A two-dimensional classical partition function can often be represented by an infinite tensor network. There are many ways to evaluate such a network, but here we focus on the so-called boundary MPS methods. These first reduce the problem from contracting a two-dimensional network to the contraction of a one-dimensional MPS, by finding the fixed point of the row-to-row (or column-to-column) transfer matrix. In these cases however, there might be a non-trivial periodicity in both the horizontal as well as vertical direction. Therefore, in MPSKit they are represented by MultilineMPS, which are simply a repeating set of InfiniteMPS.
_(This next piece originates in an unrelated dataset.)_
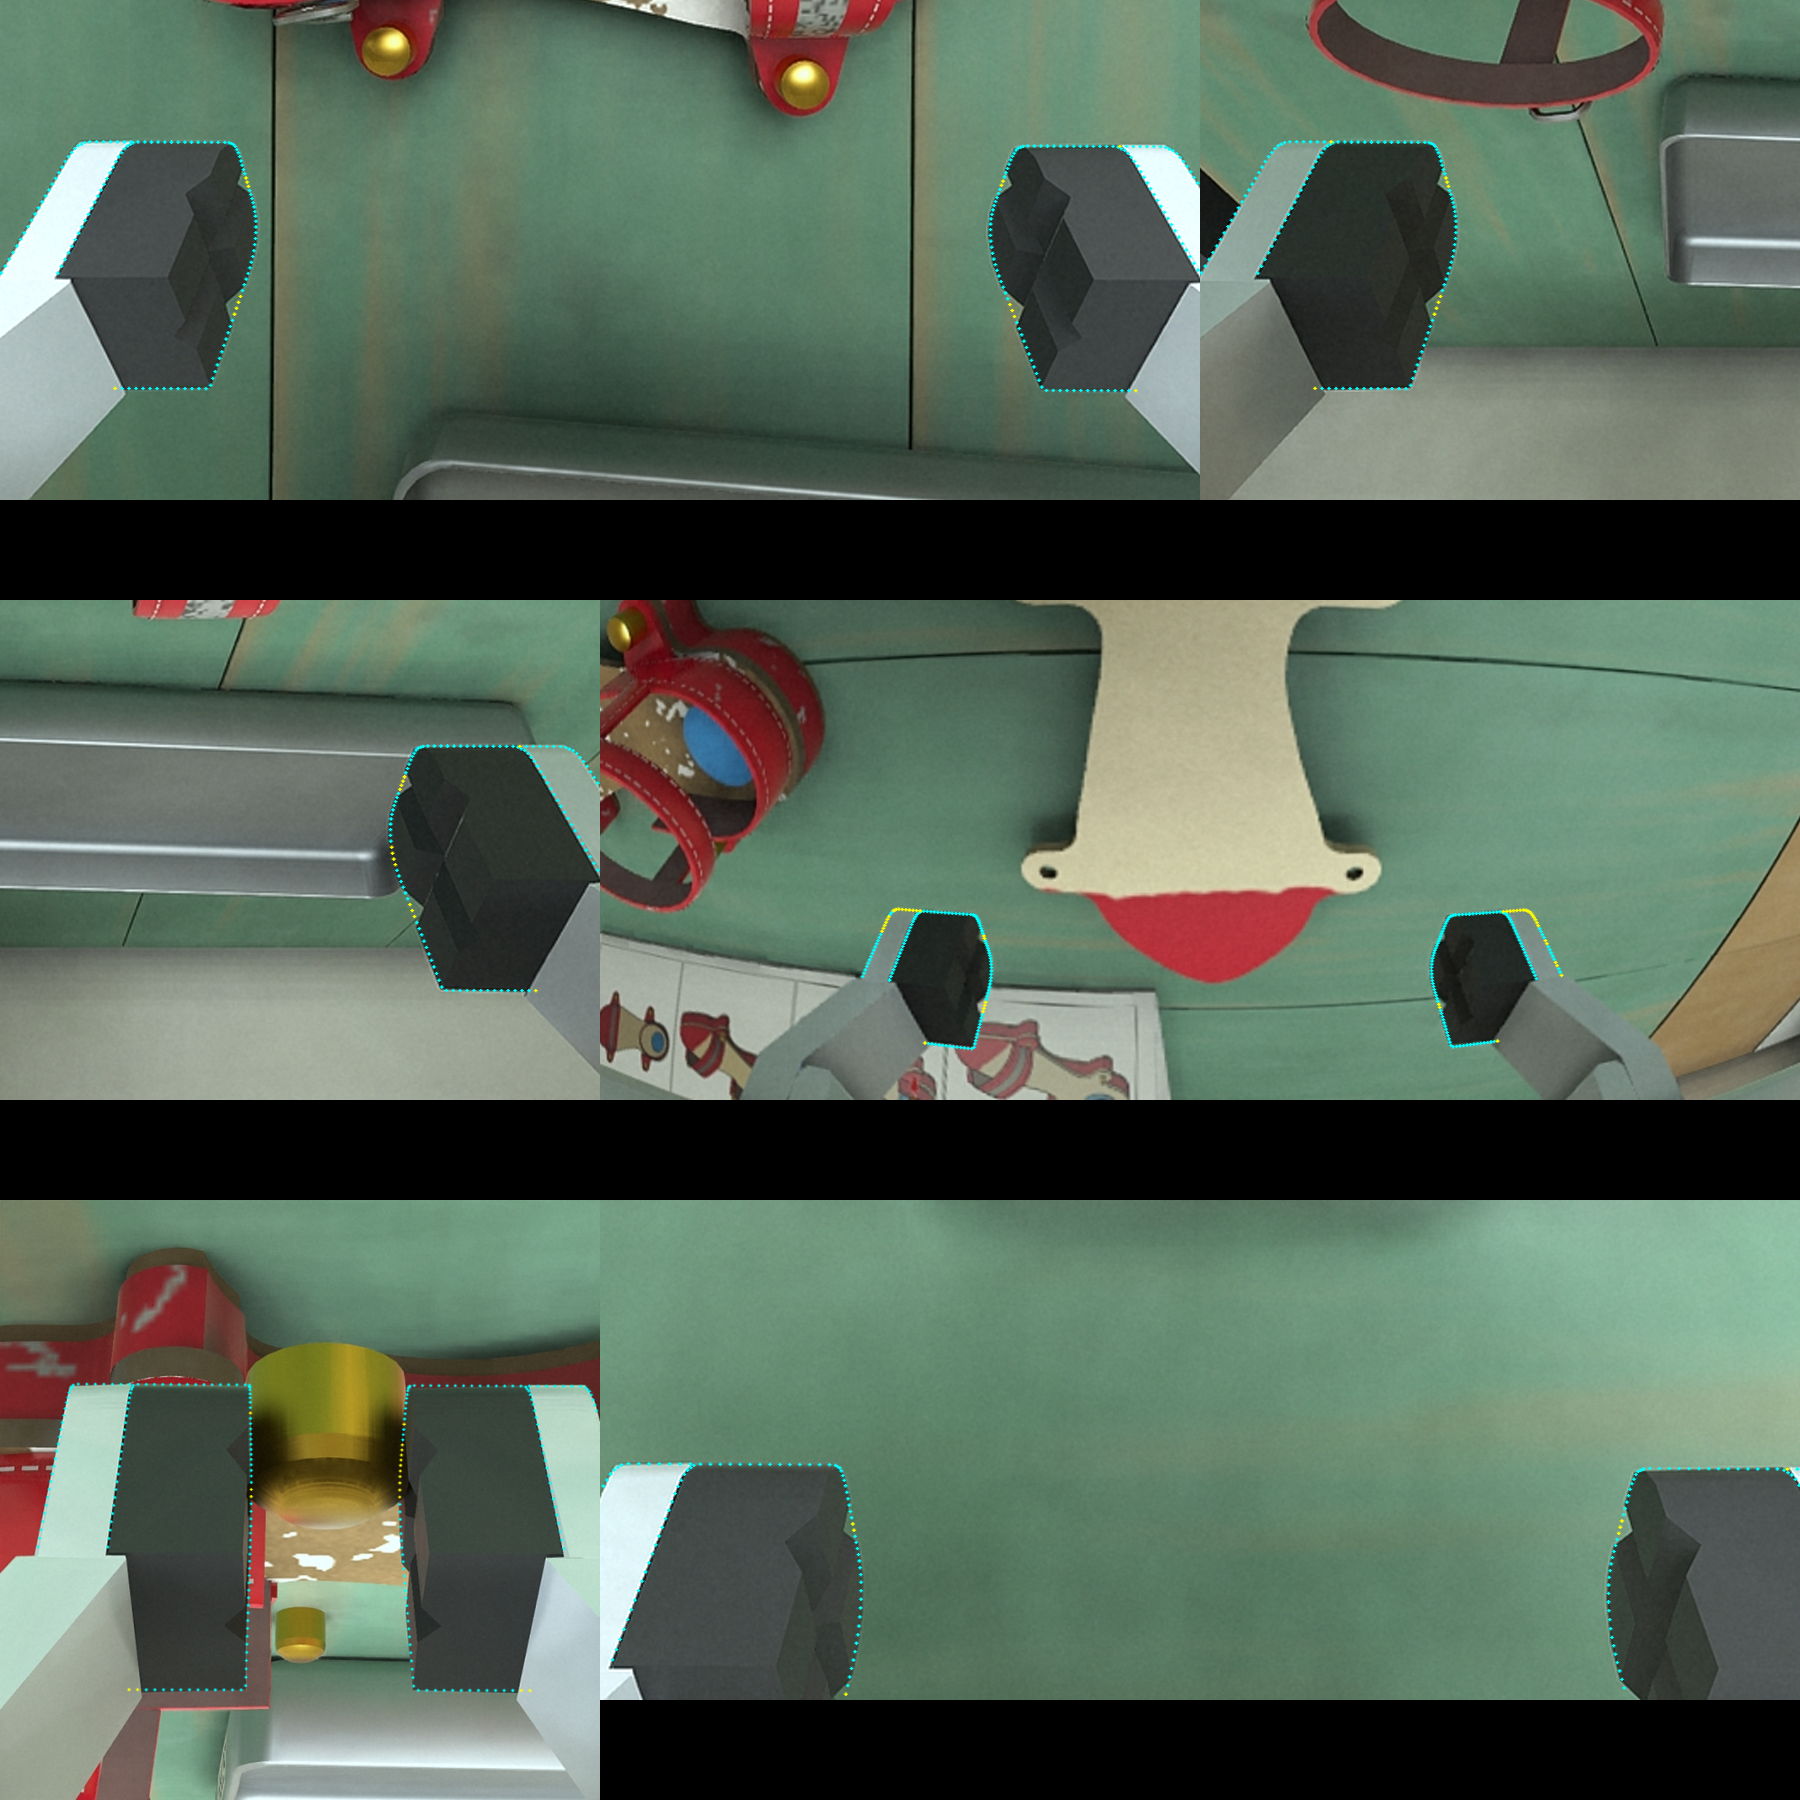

state = MultilineMPS(fill(infinite_state, 2))
MultilineMPS{InfiniteMPS{TensorKit.TensorMap{ComplexF64, TensorKit.ComplexSpace, 2, 1, Vector{ComplexF64}}, TensorKit.TensorMap{ComplexF64, TensorKit.ComplexSpace, 1, 1, Vector{ComplexF64}}}}(InfiniteMPS{TensorKit.TensorMap{ComplexF64, TensorKit.ComplexSpace, 2, 1, Vector{ComplexF64}}, TensorKit.TensorMap{ComplexF64, TensorKit.ComplexSpace, 1, 1, Vector{ComplexF64}}}[│   ⋮
│ C[1]: TensorMap(ℂ^4 ← ℂ^4)
├── AL[1]: TensorMap((ℂ^4 ⊗ ℂ^2) ← ℂ^4)
│   ⋮
, │   ⋮
│ C[1]: TensorMap(ℂ^4 ← ℂ^4)
├── AL[1]: TensorMap((ℂ^4 ⊗ ℂ^2) ← ℂ^4)
│   ⋮
])

They offer some convenience functionality for using cartesian indexing (row - column):

You can access properties by calling

row = 2
col = 2
al = state.AL[row, col];
TensorMap((ℂ^4 ⊗ ℂ^2) ← ℂ^4):
[:, :, 1] =
   0.4993385518005107 + 0.5039467560992162im     …     0.5666694638564805 + 0.40274961953947197im
  0.07277340580931106 + 0.06057961265455346im        0.052306378857341185 + 0.029044721589467956im
 0.019534694290421584 - 0.0032494844257118724im       0.01949871532879461 + 0.0003962610650575212im
 0.004048531702222025 + 0.004971863894832554im      0.0031250901909705576 + 0.0028866298399368804im

[:, :, 2] =
   0.08465576974058202 - 0.6786588513554553im    …   0.03913391932516956 + 0.7020918896671328im
  -0.04331509665122679 - 0.125391410086677im         0.03283147832929415 + 0.13097550674686192im
 -0.023366172351686924 + 0.011619258511375378im     0.029617014176422686 - 0.0024191701765835802im
 -0.006748281821895453 - 0.01566583585638581im      0.008746185888906265 + 0.005284667451390805im

[:, :, 3] =
 -0.010536200465513228 + 0.15769749052497747im   …  -0.009148401134966067 - 0.08016289786544678im
  -0.12125511882855068 - 0.8474532917584939im           0.260598747645854 + 0.3382641317984576im
   0.07619631379215153 + 0.18153892642597952im      -0.048517941582935084 - 0.0890863415239789im
 -0.007653803597992986 - 0.028428937382105748im       0.05574978180932981 + 0.016402454908212006im

[:, :, 4] =
 -0.013461118176483104 - 0.025497033573642233im  …  -0.10331927363371057 + 0.029748542658526972im
    0.4010648954467331 + 0.10994082099404923im        0.8092602336931201 - 0.1577730037943597im
  -0.11359168014787097 - 0.1184090415441578im        -0.2978043029902884 - 0.07925961910166016im
   0.09594146911252621 - 0.0277931892064887im       -0.04271873565979338 + 0.034336455582860415im

These objects are also used extensively in the context of PEPSKit.jl.